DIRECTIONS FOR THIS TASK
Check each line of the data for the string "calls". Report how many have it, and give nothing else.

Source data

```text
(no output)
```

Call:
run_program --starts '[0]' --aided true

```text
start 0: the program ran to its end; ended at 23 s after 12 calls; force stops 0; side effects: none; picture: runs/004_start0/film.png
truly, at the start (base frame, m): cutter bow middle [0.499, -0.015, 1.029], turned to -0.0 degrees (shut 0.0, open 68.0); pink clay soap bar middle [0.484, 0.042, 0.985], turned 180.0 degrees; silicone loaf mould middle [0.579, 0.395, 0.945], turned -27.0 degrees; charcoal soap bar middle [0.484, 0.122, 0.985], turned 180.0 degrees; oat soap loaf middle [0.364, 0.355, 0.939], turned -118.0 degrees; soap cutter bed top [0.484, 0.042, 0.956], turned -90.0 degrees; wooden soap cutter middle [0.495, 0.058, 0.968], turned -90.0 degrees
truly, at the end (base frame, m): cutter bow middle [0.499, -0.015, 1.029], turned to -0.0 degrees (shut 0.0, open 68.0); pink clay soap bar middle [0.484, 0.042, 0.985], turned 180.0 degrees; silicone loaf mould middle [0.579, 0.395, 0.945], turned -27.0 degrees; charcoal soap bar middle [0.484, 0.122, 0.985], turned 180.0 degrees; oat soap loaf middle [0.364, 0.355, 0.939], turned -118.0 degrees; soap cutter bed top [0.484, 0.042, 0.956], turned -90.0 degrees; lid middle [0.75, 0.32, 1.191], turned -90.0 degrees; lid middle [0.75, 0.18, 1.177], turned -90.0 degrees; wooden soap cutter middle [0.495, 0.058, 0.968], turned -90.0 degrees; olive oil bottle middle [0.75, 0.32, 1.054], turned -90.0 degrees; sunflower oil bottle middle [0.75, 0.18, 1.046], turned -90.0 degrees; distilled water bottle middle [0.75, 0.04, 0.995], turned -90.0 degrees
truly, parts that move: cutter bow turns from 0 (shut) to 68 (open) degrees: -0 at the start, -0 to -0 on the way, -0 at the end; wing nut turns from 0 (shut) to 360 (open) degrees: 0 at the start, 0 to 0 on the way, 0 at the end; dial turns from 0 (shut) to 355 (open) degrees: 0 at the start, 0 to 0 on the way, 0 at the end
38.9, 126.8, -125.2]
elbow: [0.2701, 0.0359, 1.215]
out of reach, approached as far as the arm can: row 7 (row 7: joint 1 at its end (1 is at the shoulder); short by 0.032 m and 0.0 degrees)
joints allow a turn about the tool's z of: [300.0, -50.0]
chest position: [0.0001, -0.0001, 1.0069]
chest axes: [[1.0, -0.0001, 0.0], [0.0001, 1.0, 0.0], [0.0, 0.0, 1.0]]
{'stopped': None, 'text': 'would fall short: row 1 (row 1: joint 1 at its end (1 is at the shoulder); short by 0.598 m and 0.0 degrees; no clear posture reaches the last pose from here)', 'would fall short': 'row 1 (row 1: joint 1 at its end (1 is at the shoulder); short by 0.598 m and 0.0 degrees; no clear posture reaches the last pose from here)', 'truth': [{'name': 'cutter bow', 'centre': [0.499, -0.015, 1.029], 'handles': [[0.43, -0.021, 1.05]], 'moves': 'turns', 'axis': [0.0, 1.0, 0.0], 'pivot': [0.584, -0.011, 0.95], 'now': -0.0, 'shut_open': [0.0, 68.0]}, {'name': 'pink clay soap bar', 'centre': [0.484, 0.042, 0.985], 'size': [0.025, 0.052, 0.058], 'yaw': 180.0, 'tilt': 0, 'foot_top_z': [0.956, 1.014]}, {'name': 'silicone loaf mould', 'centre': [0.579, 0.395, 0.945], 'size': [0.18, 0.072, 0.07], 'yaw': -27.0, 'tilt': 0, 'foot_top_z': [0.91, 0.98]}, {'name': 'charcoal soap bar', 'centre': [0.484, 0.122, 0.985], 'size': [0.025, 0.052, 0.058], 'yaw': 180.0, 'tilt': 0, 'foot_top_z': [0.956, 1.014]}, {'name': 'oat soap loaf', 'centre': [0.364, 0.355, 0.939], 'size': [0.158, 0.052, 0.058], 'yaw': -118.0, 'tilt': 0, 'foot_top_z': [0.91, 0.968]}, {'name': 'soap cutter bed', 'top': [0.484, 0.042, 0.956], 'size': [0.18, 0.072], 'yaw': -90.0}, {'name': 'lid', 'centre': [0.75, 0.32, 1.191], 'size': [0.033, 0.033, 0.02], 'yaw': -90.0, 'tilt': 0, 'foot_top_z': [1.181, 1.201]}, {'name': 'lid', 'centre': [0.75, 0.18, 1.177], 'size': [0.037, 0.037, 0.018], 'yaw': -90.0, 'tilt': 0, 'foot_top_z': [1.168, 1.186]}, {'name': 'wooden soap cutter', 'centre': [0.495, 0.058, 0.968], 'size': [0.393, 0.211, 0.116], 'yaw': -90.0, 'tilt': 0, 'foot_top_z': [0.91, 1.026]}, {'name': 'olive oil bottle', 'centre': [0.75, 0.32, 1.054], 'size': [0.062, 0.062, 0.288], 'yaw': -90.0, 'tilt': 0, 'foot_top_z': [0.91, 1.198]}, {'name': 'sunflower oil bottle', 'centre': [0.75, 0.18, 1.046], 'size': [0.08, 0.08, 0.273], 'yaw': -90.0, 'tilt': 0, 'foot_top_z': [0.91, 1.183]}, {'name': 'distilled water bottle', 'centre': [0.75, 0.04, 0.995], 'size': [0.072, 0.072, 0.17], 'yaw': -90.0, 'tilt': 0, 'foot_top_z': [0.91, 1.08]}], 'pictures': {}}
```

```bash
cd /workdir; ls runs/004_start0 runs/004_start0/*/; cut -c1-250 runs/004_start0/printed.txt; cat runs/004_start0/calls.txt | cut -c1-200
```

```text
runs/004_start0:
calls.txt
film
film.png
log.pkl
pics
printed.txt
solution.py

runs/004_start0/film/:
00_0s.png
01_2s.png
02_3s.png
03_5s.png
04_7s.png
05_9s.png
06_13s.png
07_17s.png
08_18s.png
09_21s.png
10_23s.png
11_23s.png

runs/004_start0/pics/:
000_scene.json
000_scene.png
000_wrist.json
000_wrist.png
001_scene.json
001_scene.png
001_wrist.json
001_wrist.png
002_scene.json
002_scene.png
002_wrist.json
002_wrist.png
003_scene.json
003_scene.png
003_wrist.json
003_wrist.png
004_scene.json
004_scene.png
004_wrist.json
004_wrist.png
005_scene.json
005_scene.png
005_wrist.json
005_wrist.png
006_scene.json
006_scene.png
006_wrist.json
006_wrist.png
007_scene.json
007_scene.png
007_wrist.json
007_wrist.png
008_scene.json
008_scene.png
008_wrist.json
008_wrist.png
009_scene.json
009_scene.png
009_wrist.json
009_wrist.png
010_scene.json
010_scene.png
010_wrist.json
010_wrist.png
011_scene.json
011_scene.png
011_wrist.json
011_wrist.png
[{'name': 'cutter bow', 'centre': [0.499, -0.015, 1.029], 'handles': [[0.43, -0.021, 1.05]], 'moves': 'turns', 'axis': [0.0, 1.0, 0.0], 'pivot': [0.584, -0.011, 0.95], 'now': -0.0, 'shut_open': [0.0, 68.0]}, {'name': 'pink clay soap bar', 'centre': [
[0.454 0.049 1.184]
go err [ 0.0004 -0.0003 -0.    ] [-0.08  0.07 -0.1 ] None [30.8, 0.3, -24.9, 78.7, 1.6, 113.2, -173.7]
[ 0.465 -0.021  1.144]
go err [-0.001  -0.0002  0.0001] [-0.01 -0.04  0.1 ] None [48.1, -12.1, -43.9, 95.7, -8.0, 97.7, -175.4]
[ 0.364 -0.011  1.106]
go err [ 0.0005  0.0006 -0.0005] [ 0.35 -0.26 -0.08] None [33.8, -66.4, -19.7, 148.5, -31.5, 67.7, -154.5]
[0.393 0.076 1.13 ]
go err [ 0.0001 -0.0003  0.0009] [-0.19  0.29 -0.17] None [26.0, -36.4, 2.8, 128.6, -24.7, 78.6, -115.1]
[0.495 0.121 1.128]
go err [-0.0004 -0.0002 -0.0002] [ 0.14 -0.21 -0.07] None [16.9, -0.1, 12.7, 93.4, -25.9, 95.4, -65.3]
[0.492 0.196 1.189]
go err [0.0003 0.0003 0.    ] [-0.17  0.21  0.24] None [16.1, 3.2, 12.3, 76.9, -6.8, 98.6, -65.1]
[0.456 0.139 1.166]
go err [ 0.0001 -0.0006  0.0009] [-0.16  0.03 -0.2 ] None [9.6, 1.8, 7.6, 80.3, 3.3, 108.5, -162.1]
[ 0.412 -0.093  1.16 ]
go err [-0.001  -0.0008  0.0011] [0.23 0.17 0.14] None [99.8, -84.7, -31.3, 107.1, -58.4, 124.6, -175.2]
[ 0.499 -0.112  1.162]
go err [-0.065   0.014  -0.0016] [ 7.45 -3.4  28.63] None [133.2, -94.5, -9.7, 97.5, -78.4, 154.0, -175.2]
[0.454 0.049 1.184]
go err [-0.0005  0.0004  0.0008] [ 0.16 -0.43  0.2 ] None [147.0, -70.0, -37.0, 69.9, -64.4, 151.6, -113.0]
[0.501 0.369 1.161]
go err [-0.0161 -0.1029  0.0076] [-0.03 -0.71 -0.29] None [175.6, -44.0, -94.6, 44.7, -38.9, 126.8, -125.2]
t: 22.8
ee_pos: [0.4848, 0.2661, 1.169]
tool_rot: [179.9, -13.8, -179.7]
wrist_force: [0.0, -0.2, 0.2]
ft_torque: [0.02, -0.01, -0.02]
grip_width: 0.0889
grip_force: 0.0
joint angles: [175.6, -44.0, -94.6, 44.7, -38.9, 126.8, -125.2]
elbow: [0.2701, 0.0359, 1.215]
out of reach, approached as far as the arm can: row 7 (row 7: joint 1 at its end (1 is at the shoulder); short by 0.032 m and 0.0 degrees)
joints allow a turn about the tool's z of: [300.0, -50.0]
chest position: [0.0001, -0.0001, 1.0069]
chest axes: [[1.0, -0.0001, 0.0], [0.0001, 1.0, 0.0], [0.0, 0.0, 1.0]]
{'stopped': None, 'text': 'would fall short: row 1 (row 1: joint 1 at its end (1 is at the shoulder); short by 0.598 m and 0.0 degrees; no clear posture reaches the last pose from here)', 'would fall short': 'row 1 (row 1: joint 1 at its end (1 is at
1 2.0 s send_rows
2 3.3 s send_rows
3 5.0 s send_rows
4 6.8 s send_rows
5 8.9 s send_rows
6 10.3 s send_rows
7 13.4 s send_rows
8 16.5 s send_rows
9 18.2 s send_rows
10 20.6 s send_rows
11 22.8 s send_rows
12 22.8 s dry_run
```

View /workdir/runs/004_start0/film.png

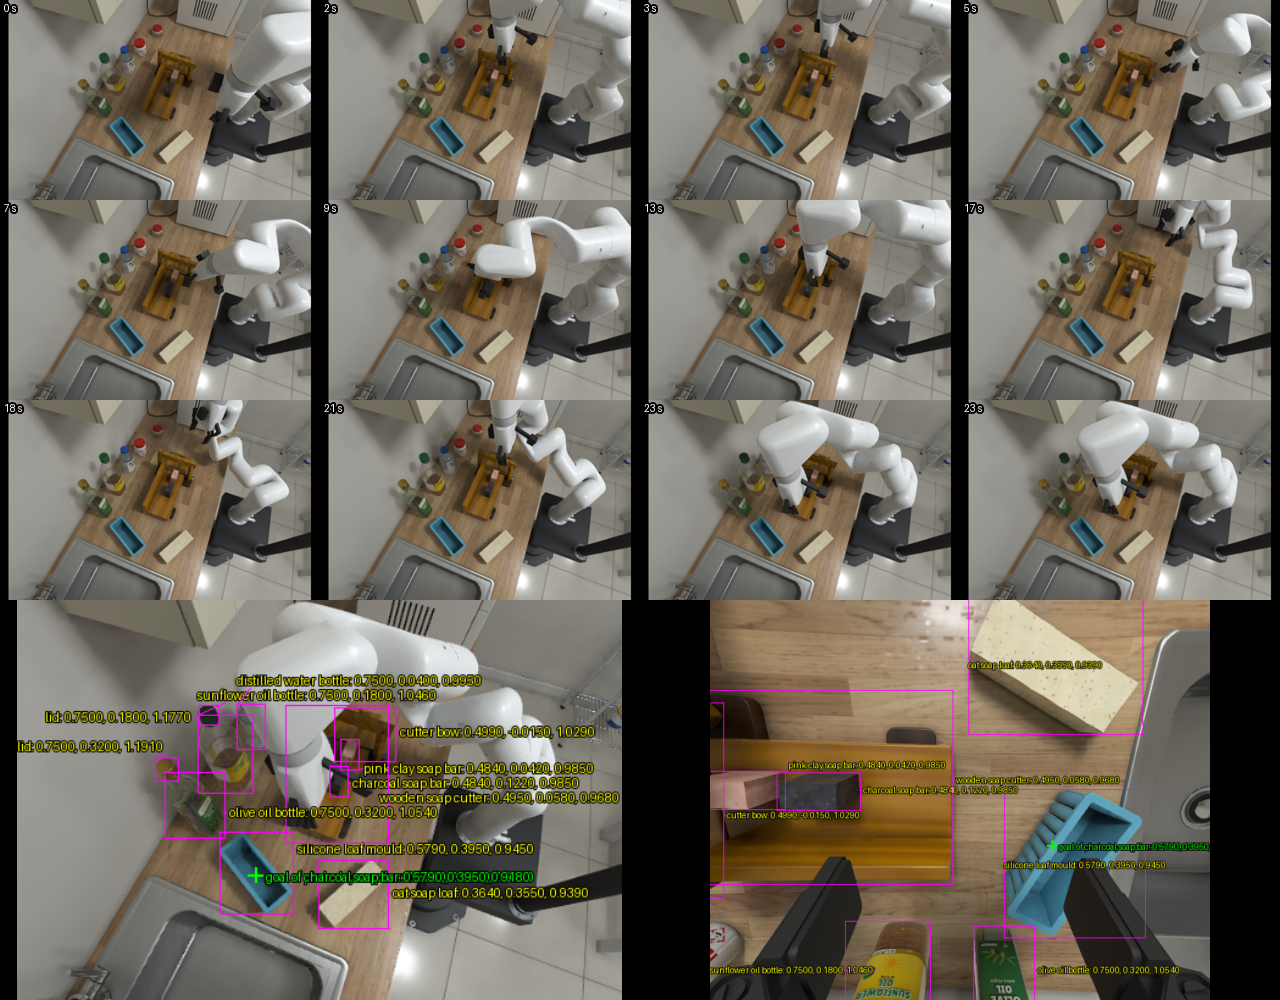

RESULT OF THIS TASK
3